En tant que chef du Département fédéral de la défense, de la protection de la population et des sports (DDPS), il avait réussi à faire augmenter le budget de l’armée de 4 à 5 milliards, en réponse à ces développements menaçants. «Je salue les efforts actuels visant à augmenter encore une fois clairement ce budget», déclare-t-il.
L’armée profiterait de la peur
Le GSsA se justifie des moqueries proférées à l’époque. Interrogée par Blick, sa secrétaire, Anna Lindermeier, écrit qu’Ueli Maurer a établi un lien exagéré entre les dangers mentionnés et le rôle de l’armée suisse. «Ni l’islamisme ni le conflit ukrainien ne sont des défis dans lesquels l’armée suisse joue un rôle. Cela reste vrai», déclare-t-elle.
Selon elle, la peur et le désir de sécurité sont des réactions humaines naturelles face aux menaces. «L’armée profite de cette peur pour justifier son existence, mais ne nous protège pas.
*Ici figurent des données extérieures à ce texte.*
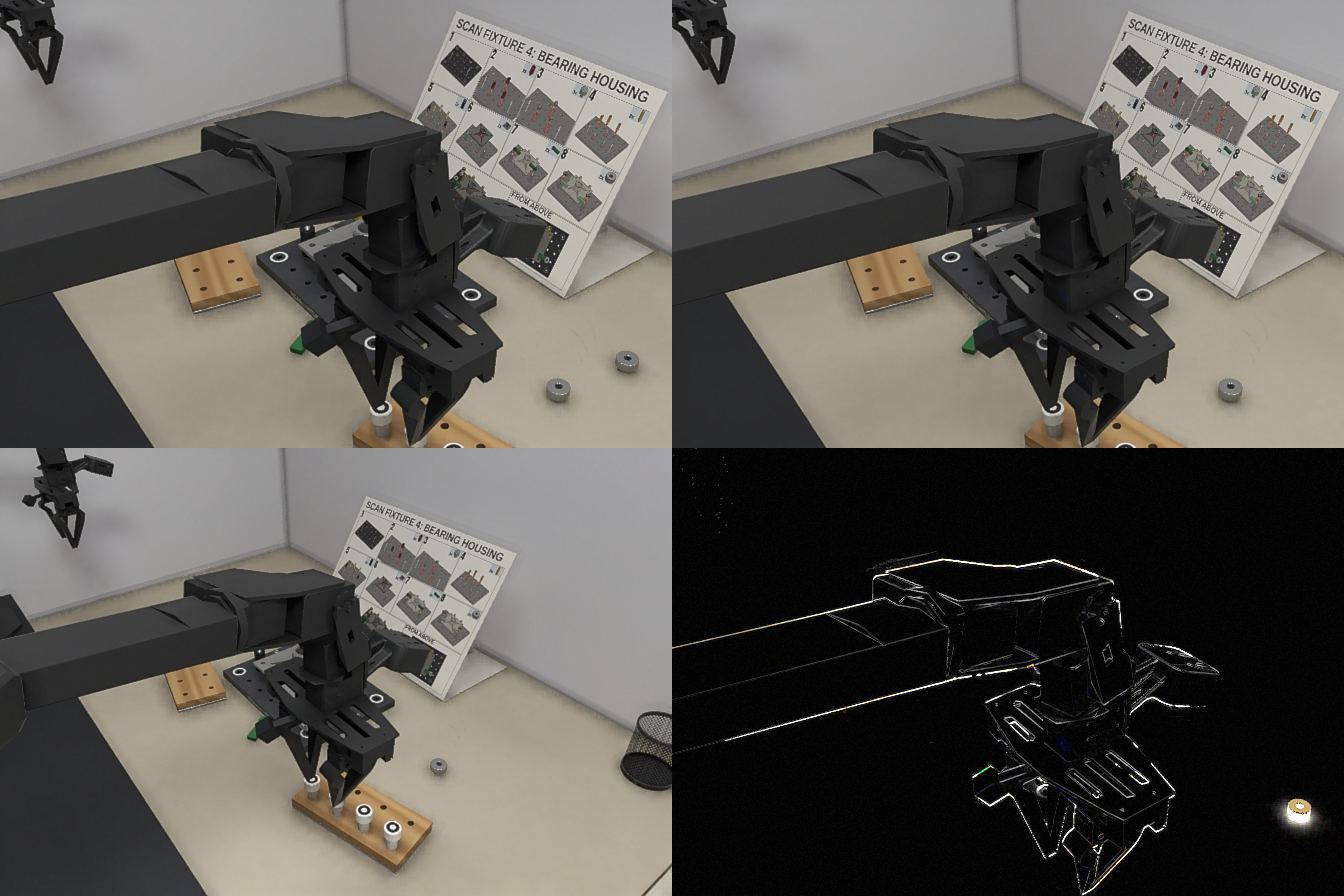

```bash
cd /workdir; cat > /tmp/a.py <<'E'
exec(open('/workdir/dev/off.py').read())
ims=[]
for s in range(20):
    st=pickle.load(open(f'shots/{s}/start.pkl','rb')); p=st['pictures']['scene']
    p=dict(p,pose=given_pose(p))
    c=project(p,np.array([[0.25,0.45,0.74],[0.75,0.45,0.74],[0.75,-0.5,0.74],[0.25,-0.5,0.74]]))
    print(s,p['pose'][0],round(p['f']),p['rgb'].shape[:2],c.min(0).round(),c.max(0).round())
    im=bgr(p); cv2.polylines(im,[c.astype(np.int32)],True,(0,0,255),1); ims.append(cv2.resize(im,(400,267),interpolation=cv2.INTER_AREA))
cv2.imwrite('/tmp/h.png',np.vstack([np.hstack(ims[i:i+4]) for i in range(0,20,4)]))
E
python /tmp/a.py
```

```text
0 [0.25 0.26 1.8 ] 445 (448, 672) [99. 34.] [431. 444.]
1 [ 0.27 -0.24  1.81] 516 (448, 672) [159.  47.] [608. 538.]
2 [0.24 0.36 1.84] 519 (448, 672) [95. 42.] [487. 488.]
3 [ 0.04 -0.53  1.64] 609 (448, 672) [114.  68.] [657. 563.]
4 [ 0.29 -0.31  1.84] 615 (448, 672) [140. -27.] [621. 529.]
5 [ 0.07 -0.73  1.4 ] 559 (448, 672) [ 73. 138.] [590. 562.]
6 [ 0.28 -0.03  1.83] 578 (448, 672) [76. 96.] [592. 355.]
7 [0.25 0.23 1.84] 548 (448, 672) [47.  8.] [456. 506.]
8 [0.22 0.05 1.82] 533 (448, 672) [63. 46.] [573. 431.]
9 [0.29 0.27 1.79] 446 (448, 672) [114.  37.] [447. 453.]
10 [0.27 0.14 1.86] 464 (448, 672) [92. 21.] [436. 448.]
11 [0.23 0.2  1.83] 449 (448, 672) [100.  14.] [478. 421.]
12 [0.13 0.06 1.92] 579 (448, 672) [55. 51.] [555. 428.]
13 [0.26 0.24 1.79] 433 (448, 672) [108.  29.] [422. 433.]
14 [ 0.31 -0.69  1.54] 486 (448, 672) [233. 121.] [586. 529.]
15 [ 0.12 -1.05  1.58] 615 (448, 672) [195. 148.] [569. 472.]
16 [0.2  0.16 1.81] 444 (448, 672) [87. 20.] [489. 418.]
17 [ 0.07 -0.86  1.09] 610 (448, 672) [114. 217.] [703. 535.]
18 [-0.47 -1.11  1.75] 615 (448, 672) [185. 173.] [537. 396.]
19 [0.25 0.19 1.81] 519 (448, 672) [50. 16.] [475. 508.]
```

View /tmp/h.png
Un réarmement ne ferait qu’augmenter le risque d’une escalade de violence sur le continent.»
Vers une augmentation des dépenses militaires?
Pourtant, un rapide coup d’œil chez nos voisins les plus proches amène à relativiser. Par exemple, le récent gouvernement social-démocrate allemand d’Olaf Scholz mise depuis l’invasion de l’Ukraine sur un réarmement massif. Il veut investir 100 milliards d’euros dans la défense et faire passer le budget de la défense de 1,4% du produit intérieur brut (PIB) à 2%.
En Suisse aussi, l’UDC réclame une augmentation des dépenses militaires. On parle d’un ajustement à 1% du PIB, ce qui correspondrait à une augmentation de 5 à 7 milliards de francs.